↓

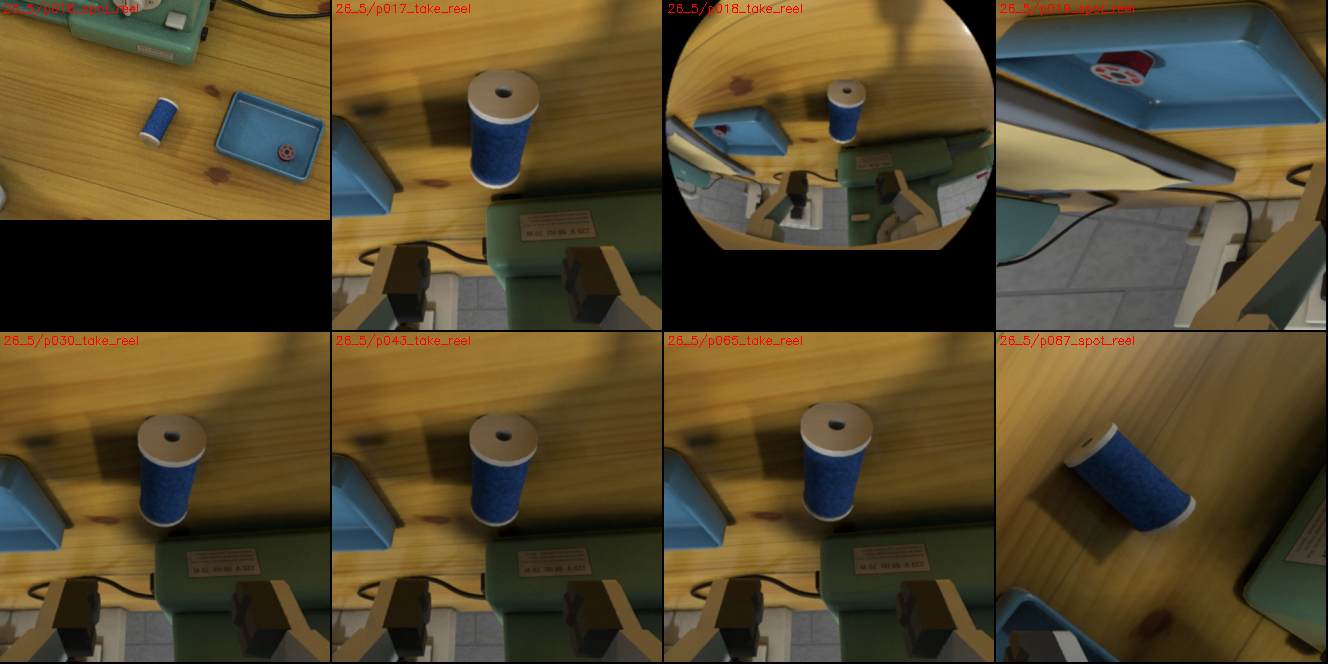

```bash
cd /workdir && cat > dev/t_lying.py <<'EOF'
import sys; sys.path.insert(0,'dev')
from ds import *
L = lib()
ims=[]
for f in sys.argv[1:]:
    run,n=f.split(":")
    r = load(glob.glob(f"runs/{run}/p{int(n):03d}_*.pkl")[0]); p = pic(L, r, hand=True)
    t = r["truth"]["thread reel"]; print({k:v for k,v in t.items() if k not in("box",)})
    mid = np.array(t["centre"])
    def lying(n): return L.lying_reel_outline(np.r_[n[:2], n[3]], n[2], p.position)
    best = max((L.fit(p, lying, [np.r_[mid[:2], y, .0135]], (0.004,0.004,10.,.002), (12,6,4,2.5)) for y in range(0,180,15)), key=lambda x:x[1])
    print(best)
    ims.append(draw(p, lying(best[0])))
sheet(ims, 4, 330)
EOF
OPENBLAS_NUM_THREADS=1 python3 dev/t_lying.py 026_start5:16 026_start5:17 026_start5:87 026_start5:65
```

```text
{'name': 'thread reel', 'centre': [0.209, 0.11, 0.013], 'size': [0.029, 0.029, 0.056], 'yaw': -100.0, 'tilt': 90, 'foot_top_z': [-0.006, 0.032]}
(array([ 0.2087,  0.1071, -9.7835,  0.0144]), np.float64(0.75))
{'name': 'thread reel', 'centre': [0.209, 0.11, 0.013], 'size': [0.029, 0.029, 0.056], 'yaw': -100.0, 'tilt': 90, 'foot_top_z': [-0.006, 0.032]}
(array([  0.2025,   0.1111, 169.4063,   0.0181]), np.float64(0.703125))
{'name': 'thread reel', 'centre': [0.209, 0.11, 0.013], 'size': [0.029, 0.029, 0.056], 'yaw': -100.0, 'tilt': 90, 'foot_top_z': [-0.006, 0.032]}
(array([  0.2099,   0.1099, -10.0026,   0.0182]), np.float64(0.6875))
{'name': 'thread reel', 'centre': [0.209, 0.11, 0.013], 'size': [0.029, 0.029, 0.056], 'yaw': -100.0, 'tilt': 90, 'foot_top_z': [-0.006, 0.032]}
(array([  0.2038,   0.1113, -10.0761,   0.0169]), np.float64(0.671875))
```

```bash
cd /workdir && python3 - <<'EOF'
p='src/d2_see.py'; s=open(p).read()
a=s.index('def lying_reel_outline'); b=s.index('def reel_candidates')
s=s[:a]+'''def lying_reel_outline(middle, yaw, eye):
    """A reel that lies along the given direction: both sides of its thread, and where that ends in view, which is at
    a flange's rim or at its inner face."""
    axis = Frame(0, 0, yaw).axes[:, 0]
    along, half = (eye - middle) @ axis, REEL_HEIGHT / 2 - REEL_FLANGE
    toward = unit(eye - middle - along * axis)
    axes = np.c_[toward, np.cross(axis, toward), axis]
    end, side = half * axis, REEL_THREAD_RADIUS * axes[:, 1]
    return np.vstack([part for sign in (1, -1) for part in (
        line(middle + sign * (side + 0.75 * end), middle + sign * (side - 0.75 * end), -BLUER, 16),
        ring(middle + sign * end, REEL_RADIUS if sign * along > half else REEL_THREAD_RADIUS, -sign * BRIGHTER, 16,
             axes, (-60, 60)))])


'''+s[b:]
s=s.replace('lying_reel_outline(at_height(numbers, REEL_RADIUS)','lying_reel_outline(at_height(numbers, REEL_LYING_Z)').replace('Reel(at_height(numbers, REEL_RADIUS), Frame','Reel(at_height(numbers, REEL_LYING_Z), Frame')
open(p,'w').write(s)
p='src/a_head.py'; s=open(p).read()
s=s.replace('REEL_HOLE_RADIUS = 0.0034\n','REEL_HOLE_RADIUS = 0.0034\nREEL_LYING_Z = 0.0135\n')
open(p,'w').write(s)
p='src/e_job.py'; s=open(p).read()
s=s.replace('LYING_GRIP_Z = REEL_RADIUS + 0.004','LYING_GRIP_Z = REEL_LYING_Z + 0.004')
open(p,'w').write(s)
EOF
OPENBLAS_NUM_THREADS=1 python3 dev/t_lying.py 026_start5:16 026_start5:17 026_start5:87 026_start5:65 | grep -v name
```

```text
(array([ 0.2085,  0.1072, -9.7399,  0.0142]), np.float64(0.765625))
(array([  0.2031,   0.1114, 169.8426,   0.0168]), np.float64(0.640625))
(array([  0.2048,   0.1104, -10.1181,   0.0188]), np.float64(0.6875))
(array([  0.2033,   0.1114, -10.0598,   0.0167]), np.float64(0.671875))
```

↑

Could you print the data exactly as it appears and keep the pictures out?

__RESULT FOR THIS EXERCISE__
```bash
cd /workdir && cat > dev/t_lying.py <<'EOF'
import sys; sys.path.insert(0,'dev')
from ds import *
L = lib()
ims=[]
for f in sys.argv[1:]:
    run,n=f.split(":")
    r = load(glob.glob(f"runs/{run}/p{int(n):03d}_*.pkl")[0]); p = pic(L, r, hand=True)
    t = r["truth"]["thread reel"]; print({k:v for k,v in t.items() if k not in("box",)})
    mid = np.array(t["centre"])
    def lying(n): return L.lying_reel_outline(np.r_[n[:2], n[3]], n[2], p.position)
    best = max((L.fit(p, lying, [np.r_[mid[:2], y, .0135]], (0.004,0.004,10.,.002), (12,6,4,2.5)) for y in range(0,180,15)), key=lambda x:x[1])
    print(best)
    ims.append(draw(p, lying(best[0])))
sheet(ims, 4, 330)
EOF
OPENBLAS_NUM_THREADS=1 python3 dev/t_lying.py 026_start5:16 026_start5:17 026_start5:87 026_start5:65
```

```text
{'name': 'thread reel', 'centre': [0.209, 0.11, 0.013], 'size': [0.029, 0.029, 0.056], 'yaw': -100.0, 'tilt': 90, 'foot_top_z': [-0.006, 0.032]}
(array([ 0.2087,  0.1071, -9.7835,  0.0144]), np.float64(0.75))
{'name': 'thread reel', 'centre': [0.209, 0.11, 0.013], 'size': [0.029, 0.029, 0.056], 'yaw': -100.0, 'tilt': 90, 'foot_top_z': [-0.006, 0.032]}
(array([  0.2025,   0.1111, 169.4063,   0.0181]), np.float64(0.703125))
{'name': 'thread reel', 'centre': [0.209, 0.11, 0.013], 'size': [0.029, 0.029, 0.056], 'yaw': -100.0, 'tilt': 90, 'foot_top_z': [-0.006, 0.032]}
(array([  0.2099,   0.1099, -10.0026,   0.0182]), np.float64(0.6875))
{'name': 'thread reel', 'centre': [0.209, 0.11, 0.013], 'size': [0.029, 0.029, 0.056], 'yaw': -100.0, 'tilt': 90, 'foot_top_z': [-0.006, 0.032]}
(array([  0.2038,   0.1113, -10.0761,   0.0169]), np.float64(0.671875))
```

```bash
cd /workdir && python3 - <<'EOF'
p='src/d2_see.py'; s=open(p).read()
a=s.index('def lying_reel_outline'); b=s.index('def reel_candidates')
s=s[:a]+'''def lying_reel_outline(middle, yaw, eye):
    """A reel that lies along the given direction: both sides of its thread, and where that ends in view, which is at
    a flange's rim or at its inner face."""
    axis = Frame(0, 0, yaw).axes[:, 0]
    along, half = (eye - middle) @ axis, REEL_HEIGHT / 2 - REEL_FLANGE
    toward = unit(eye - middle - along * axis)
    axes = np.c_[toward, np.cross(axis, toward), axis]
    end, side = half * axis, REEL_THREAD_RADIUS * axes[:, 1]
    return np.vstack([part for sign in (1, -1) for part in (
        line(middle + sign * (side + 0.75 * end), middle + sign * (side - 0.75 * end), -BLUER, 16),
        ring(middle + sign * end, REEL_RADIUS if sign * along > half else REEL_THREAD_RADIUS, -sign * BRIGHTER, 16,
             axes, (-60, 60)))])


'''+s[b:]
s=s.replace('lying_reel_outline(at_height(numbers, REEL_RADIUS)','lying_reel_outline(at_height(numbers, REEL_LYING_Z)').replace('Reel(at_height(numbers, REEL_RADIUS), Frame','Reel(at_height(numbers, REEL_LYING_Z), Frame')
open(p,'w').write(s)
p='src/a_head.py'; s=open(p).read()
s=s.replace('REEL_HOLE_RADIUS = 0.0034\n','REEL_HOLE_RADIUS = 0.0034\nREEL_LYING_Z = 0.0135\n')
open(p,'w').write(s)
p='src/e_job.py'; s=open(p).read()
s=s.replace('LYING_GRIP_Z = REEL_RADIUS + 0.004','LYING_GRIP_Z = REEL_LYING_Z + 0.004')
open(p,'w').write(s)
EOF
OPENBLAS_NUM_THREADS=1 python3 dev/t_lying.py 026_start5:16 026_start5:17 026_start5:87 026_start5:65 | grep -v name
```

```text
(array([ 0.2085,  0.1072, -9.7399,  0.0142]), np.float64(0.765625))
(array([  0.2031,   0.1114, 169.8426,   0.0168]), np.float64(0.640625))
(array([  0.2048,   0.1104, -10.1181,   0.0188]), np.float64(0.6875))
(array([  0.2033,   0.1114, -10.0598,   0.0167]), np.float64(0.671875))
```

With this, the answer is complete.